Au Maroc, le Parti de la justice et le développement (PJD) est dans une mauvaise posture depuis, notamment, la normalisation des relations diplomatiques entre ce pays et l'entité sioniste. Le PJD, qui dirige la coalition gouvernementale depuis de nombreuses années, s'est quelque peu attiré l'animosité d'autres partis islamistes des pays de l'UMA. En effet le PJD, qui est affilié à la confrérie des Frères musulmans, donne la nette impression d'avoir adoubé cette normalisation avec Israël alors qu'il n'a eu de cesse de clamer son opposition à cet Etat qui empêche les Palestiniens d'avoir leur propre Etat indépendant. Mieux encore, face à la volonté du roi, qui est le véritable artisan de cette normalisation, le parti n'a opposé aucune résistance et son premier dirigeant, Saâdeddine el- Othmani, qui assume aussi la fonction de chef du gouvernement, a été le signataire de l'accord de normalisation.
Un fait inédit pour un parti islamiste. Cette nouvelle donne a plongé la mouvance islamiste, celle affiliée à la confrérie des Frères musulmans, comme l'attestent les critiques acerbes du MSP en Algérie ou du mouvement Enahda en Tunisie. Ces deux derniers partis, appartenant eux aussi à la mouvance des Frères musulmans, n'ont certes pas attaqué directement le PJD, mais ont dénoncé cette normalisation avec des termes très crus. Les relations entre ces partis, qui étaient au beau fixe avant cette normalisation, ont subi du coup les conséquences de cette action politique largement dénoncée au niveau populaire au Maroc. En tout cas la crise chez la famille des Frères musulmans est visible. Pour preuve de cette tournure politique il n'y a qu'à voir la récente sortie politique du leader du parti Enahda en Tunisie. Rached Ghanouchi avait en effet invité son pays, la Libye et l'Algérie à ouvrir leurs frontières et instaurer une monnaie unique en vue de consolider leurs liens de fraternité. Le leader d'Enahda a exclu ainsi le Maroc de cette proposition a cause, dit-on, de la normalisation avec Israël. Cette proposition n'a pas été du goût des Marocains et des responsables du PJD l'ont critiqué.

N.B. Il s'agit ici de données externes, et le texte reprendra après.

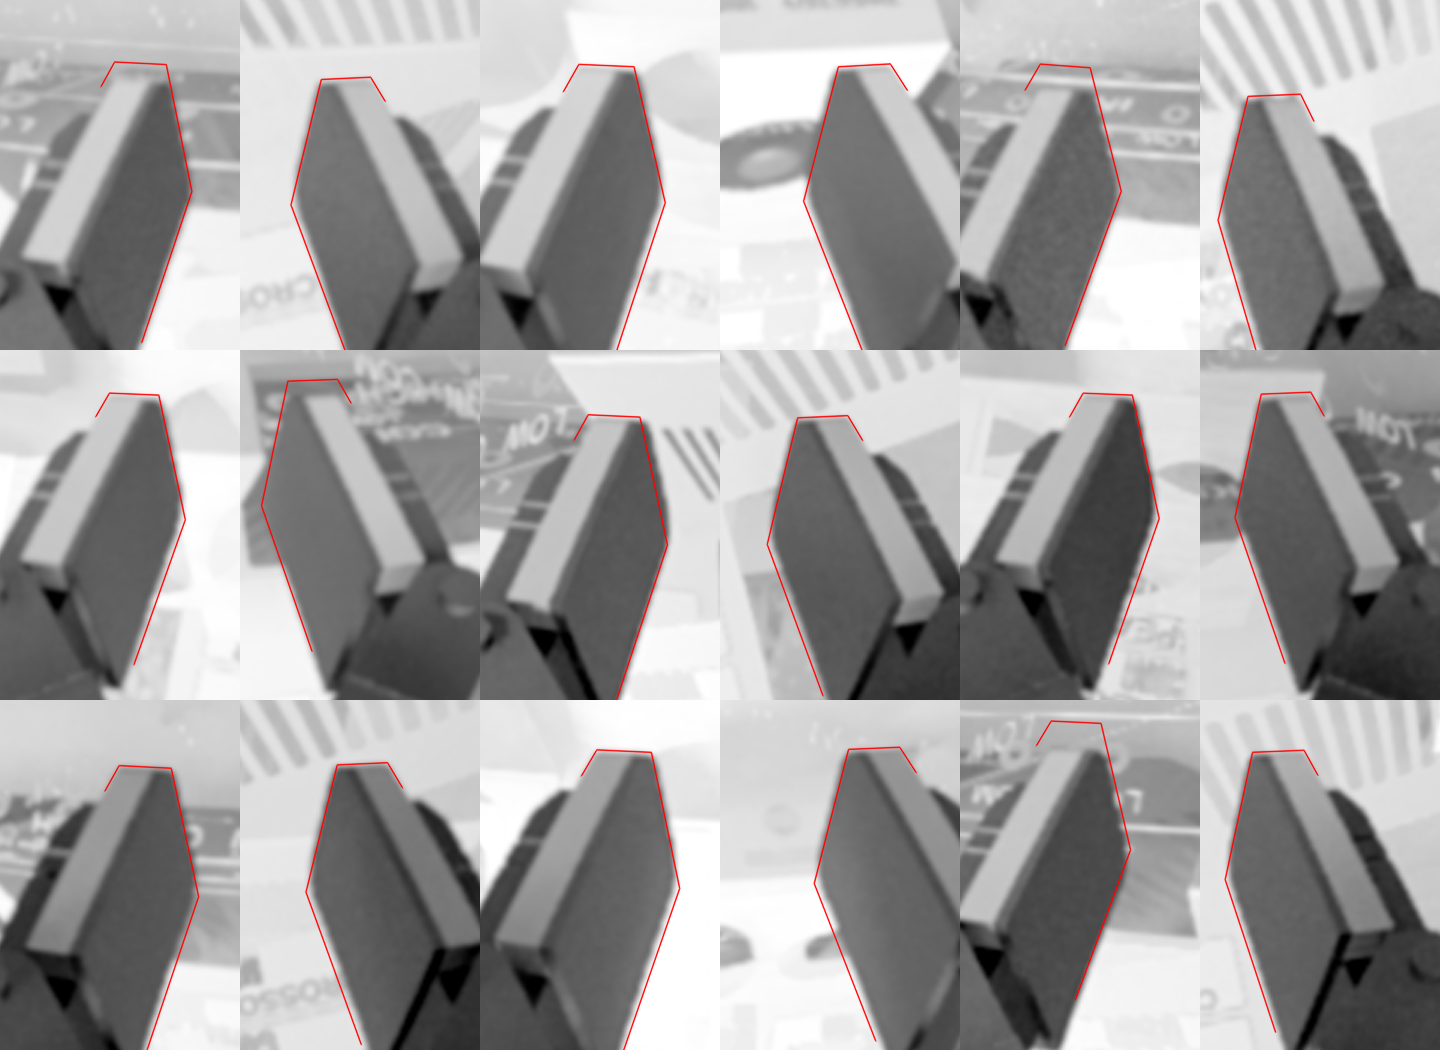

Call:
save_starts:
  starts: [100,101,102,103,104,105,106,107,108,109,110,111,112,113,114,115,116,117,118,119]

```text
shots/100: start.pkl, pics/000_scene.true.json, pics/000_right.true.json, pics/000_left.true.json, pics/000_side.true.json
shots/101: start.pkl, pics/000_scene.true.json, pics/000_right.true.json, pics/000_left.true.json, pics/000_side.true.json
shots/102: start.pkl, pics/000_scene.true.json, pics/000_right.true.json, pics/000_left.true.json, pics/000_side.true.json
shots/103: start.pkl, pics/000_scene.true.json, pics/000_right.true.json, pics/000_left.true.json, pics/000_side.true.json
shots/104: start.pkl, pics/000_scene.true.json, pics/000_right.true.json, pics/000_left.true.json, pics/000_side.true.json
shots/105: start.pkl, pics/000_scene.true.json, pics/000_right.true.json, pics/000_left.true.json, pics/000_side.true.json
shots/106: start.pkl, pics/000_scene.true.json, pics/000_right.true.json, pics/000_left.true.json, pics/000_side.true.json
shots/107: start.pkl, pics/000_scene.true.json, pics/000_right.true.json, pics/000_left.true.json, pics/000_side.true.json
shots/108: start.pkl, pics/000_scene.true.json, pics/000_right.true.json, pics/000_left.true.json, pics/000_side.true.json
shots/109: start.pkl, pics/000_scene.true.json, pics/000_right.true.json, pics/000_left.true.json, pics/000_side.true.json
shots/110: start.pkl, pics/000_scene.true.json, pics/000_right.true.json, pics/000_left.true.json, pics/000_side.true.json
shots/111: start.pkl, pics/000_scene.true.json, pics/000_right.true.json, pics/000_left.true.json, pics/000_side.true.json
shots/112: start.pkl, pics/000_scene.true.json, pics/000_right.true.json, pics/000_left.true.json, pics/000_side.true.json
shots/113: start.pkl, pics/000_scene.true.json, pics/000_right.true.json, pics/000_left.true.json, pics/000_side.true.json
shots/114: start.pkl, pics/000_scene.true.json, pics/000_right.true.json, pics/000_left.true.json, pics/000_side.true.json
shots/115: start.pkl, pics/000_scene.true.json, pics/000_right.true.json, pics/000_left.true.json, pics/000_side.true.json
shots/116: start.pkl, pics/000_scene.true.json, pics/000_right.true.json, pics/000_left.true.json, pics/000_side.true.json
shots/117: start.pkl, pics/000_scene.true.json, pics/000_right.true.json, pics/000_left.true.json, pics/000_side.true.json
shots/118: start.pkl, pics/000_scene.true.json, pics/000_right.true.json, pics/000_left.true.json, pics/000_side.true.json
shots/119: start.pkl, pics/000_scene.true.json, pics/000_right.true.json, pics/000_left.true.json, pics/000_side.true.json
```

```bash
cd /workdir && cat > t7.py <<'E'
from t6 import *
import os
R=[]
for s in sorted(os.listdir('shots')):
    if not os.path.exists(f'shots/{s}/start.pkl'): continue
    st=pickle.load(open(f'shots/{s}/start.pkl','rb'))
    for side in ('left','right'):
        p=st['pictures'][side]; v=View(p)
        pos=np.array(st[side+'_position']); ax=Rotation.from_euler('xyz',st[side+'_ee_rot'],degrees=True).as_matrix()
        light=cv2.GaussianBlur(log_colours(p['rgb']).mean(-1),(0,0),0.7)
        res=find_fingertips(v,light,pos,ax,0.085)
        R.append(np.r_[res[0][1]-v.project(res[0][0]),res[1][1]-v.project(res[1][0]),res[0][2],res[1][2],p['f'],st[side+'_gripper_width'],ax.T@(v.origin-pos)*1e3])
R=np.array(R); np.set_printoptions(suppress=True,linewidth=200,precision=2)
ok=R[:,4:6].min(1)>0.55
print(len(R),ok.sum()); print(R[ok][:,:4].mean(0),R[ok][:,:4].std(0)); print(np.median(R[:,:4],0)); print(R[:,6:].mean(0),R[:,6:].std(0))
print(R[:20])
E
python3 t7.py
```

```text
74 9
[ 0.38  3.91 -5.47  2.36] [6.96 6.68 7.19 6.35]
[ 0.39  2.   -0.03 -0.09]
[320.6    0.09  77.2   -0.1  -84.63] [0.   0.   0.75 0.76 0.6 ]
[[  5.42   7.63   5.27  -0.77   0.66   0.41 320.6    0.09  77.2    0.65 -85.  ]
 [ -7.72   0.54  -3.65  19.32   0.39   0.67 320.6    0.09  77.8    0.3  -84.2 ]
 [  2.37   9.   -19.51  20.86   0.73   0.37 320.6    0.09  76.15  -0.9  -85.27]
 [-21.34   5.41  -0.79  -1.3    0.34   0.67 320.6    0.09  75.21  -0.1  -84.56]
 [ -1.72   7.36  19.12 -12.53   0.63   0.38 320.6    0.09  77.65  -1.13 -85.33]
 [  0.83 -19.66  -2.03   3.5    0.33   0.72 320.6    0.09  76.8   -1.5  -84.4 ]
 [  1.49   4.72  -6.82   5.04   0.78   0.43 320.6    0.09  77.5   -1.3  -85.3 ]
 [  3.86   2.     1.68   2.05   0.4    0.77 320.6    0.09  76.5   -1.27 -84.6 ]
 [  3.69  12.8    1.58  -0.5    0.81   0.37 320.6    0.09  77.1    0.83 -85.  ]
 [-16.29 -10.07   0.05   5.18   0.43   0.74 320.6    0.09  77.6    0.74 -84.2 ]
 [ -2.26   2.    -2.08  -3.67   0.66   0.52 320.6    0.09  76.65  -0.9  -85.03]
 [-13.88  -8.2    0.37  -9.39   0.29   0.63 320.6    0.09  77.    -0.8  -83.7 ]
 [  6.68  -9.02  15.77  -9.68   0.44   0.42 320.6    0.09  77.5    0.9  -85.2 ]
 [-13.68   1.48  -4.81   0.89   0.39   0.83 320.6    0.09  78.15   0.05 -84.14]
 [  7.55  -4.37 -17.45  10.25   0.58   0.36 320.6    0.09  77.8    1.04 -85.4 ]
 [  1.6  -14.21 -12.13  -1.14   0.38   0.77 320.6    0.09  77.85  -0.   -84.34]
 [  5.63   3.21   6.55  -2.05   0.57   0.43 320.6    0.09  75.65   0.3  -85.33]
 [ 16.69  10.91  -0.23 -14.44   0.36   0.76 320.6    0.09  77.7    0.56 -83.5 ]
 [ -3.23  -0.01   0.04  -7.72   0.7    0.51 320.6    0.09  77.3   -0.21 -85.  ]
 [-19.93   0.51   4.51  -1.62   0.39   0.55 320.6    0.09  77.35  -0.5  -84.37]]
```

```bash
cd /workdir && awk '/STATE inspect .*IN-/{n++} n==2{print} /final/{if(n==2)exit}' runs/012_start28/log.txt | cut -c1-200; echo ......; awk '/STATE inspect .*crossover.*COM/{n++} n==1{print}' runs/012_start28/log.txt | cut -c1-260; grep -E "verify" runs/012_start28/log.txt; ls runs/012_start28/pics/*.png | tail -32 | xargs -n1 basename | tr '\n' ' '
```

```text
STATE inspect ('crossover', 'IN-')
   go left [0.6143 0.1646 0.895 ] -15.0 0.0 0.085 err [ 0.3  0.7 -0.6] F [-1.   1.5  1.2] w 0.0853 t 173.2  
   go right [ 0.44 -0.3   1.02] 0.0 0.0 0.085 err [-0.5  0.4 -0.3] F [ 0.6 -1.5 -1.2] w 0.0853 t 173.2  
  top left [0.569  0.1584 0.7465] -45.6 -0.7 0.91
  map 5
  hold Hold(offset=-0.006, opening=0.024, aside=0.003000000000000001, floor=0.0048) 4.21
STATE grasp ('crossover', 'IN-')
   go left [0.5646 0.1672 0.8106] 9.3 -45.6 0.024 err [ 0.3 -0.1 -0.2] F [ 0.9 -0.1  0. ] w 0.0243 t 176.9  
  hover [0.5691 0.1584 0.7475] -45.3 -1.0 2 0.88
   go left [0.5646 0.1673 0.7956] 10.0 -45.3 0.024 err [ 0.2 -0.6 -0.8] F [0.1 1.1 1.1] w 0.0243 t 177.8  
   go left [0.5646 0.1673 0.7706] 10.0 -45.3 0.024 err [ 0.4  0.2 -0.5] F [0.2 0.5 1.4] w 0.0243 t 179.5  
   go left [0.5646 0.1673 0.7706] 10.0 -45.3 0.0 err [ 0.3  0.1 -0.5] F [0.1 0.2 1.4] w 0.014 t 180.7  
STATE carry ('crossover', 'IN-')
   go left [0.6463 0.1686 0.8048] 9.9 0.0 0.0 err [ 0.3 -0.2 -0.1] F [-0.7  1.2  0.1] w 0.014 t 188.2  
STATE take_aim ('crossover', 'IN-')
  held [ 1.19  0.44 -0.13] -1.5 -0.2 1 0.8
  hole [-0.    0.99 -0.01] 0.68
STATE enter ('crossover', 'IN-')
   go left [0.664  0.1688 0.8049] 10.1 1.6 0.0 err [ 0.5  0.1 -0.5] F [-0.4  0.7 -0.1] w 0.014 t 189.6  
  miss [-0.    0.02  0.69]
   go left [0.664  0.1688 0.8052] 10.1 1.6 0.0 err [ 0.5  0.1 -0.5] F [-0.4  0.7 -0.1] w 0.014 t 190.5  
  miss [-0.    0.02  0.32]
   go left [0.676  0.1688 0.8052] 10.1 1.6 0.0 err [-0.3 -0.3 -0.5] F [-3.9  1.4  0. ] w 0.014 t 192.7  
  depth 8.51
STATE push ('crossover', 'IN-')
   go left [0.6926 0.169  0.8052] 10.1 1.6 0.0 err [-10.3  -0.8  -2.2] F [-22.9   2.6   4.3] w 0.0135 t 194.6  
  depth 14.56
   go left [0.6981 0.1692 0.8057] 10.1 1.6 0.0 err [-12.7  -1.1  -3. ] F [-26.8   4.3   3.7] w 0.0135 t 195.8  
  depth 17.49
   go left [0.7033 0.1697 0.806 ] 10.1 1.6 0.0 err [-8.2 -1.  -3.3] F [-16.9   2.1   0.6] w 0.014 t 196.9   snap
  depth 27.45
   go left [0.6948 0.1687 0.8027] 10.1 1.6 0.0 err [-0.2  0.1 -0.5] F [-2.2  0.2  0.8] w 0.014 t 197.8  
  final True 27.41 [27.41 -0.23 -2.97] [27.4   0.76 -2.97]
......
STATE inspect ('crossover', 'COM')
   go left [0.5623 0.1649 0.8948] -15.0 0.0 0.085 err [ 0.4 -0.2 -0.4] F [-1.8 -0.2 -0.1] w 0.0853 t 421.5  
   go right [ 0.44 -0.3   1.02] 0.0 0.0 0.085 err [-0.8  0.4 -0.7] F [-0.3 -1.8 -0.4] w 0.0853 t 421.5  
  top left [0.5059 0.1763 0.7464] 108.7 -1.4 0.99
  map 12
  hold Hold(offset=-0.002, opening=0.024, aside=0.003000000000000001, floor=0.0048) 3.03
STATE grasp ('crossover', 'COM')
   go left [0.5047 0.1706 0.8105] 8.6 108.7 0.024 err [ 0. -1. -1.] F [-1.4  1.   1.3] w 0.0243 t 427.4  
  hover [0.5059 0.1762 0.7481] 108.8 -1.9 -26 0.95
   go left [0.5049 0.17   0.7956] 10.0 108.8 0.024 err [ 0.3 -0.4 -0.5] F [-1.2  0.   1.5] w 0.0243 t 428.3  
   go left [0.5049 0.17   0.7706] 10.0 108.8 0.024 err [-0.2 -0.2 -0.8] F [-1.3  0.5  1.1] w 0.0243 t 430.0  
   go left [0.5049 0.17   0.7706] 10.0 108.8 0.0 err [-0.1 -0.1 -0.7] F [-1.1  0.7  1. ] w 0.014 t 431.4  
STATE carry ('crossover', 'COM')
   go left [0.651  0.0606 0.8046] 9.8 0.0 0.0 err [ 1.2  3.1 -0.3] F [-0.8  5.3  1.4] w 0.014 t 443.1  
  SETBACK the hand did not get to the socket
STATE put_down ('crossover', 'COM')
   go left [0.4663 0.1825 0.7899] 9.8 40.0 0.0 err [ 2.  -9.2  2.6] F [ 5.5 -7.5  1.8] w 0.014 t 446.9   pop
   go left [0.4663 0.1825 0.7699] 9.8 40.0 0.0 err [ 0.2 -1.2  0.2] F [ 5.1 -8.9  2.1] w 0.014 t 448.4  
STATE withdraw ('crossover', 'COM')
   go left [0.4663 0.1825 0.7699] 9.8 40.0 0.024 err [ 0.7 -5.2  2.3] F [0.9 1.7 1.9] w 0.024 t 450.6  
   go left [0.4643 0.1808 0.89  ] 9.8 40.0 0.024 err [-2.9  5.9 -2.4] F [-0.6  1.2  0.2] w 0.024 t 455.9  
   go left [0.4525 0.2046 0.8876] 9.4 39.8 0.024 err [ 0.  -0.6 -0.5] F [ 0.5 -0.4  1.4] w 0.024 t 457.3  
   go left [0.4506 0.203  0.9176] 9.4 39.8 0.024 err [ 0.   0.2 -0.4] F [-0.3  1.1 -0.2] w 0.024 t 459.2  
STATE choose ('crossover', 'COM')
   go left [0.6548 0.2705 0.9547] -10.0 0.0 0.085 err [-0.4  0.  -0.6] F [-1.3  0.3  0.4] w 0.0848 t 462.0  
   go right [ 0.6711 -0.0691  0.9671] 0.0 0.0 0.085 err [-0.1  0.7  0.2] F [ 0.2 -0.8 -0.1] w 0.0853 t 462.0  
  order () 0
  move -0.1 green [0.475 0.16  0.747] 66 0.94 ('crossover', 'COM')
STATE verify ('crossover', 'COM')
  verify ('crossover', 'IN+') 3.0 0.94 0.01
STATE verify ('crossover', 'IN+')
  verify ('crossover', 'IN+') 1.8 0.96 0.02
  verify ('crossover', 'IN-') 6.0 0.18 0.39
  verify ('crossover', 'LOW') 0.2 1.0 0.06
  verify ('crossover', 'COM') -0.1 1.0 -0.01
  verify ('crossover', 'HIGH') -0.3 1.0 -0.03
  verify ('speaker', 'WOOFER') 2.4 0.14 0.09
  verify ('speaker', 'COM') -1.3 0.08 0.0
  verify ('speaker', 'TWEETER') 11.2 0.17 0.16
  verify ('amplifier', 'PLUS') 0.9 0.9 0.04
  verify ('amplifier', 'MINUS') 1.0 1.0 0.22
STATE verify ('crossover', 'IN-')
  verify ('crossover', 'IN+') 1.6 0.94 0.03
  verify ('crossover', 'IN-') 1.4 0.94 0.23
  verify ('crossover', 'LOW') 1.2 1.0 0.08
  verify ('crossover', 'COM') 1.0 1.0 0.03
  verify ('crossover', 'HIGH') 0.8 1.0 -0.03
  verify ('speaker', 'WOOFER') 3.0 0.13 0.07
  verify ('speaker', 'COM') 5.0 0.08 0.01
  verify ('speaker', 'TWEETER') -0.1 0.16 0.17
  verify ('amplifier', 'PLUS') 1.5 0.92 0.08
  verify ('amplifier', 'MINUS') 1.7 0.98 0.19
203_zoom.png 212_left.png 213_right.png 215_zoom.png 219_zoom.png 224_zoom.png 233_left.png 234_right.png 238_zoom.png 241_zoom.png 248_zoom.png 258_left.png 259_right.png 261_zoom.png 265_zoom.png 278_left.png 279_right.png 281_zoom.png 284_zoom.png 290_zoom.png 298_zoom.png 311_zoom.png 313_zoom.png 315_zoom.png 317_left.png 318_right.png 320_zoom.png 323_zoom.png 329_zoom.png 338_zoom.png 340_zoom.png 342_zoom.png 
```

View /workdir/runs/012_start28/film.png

Comme c'est le cas d'Abdelaziz Aftani qui a indiqué que "Ghanouchi est sous la pression des événements difficiles qui secouent la Tunisie et ces déclarations sont inopportunes".Mais en Algérie les déclarations de Rached Ghanouchi ont été défendues et soutenues. e chef de file du MSP, Abderazak Makri, a clairement indiqué que son parti soutient le leader tunisien. Dans une conférence de presse, tenue hier, Makri a appelé à l'exclusion du Maroc de l'UMA en précisant que "le Maroc a introduit Israël dans la région et on ne peut lui faire confiance". C'est dire que la crise est une évidence et elle risque même de connaître d'autres développements.